4.4 Awards Payable from Companys General Assets. Each Actual Award that may become payable under this Plan will be paid solely from the general assets of the Company. Nothing in this Plan will be construed to create a trust or to establish or evidence any Participants claim of any right to payment of an Actual Award other than as an unsecured general creditor of the Company.
4.5 Payment in the Event of Certain Terminations of Service. Notwithstanding the provisions of Section 4.1 of this Plan, in the event that the Participant is a party to an effective employment agreement with the Company or a subsidiary which provides for the payment of an annual bonus or a pro-rata portion thereof in the event of certain Terminations of Service, then the provisions of such employment agreement shall govern the payment of awards hereunder; provided that, in the case of any Covered Employee Participant, the provisions of such employment agreement are consistent with the status of the award as qualified performance-based compensation for purposes of Section 162(m).
SECTION 5. ADMINISTRATION
5.1 Committee is the Administrator. This Plan will be administered by the Committee.
5.2 Committee Authority. The Committee will administer this Plan in accordance with its provisions. The Committee will have full power and authority to (a) determine which
Eligible Employees will be granted awards, (b) prescribe the terms and conditions of awards, (c) interpret this Plan and any awards, (d) adopt rules for the administration, interpretation and application of this Plan as are consistent with the terms hereof, and (e) interpret, amend or revoke any such rules.

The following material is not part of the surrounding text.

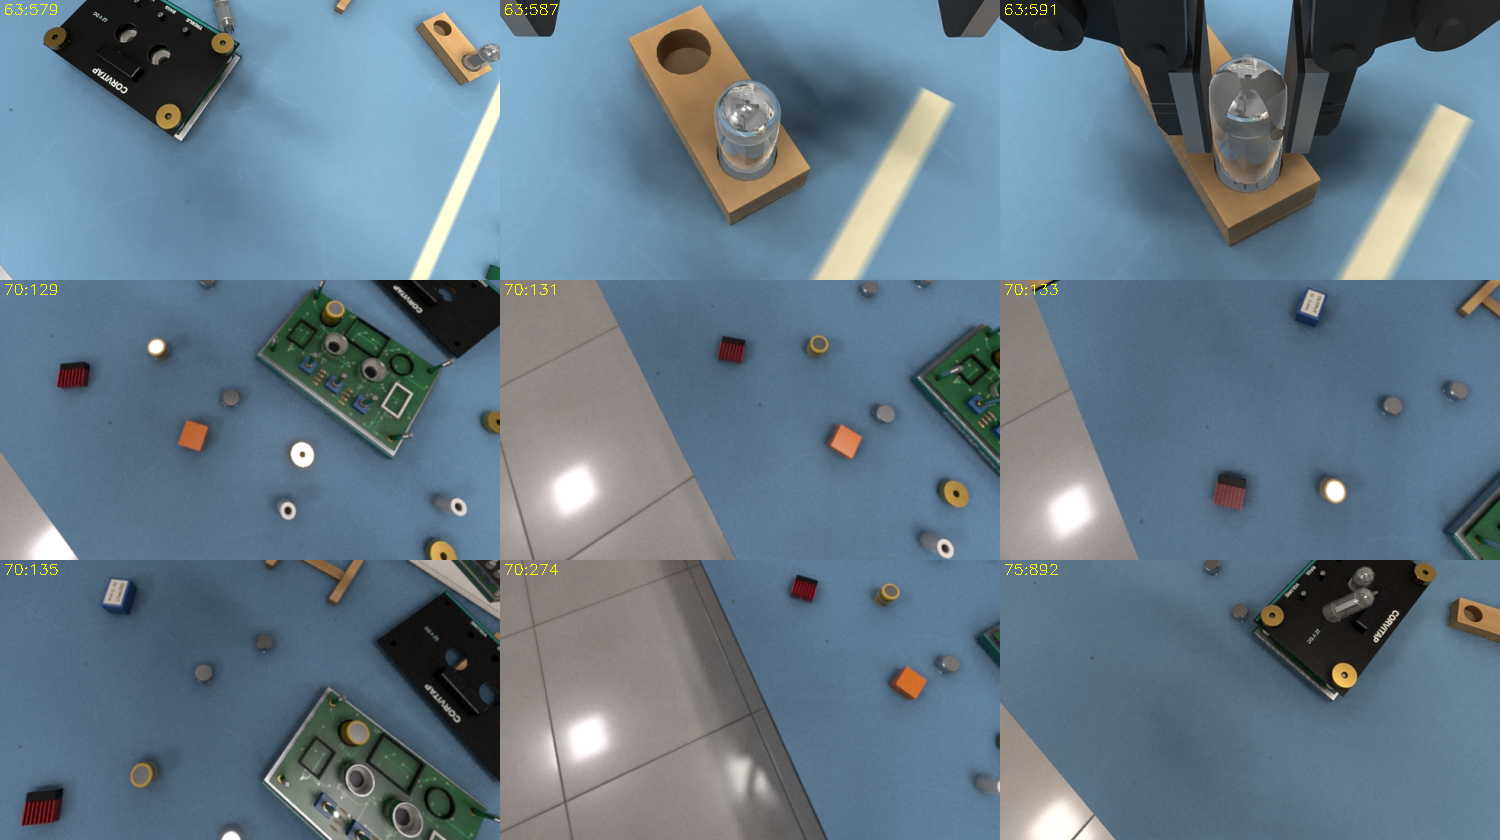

The Committee may make equitable adjustment to awards to reflect the impact of extraordinary events, provided that no such adjustment shall be permitted to the extent the adjustment would result in an award ceasing to constitute qualified performance-based compensation for purposes of Section 162(m).
5.3 Decisions Binding. All determinations and decisions made by the Committee pursuant to the provisions of this Plan will be final, conclusive and binding on all persons and will be given the maximum deference permitted by law.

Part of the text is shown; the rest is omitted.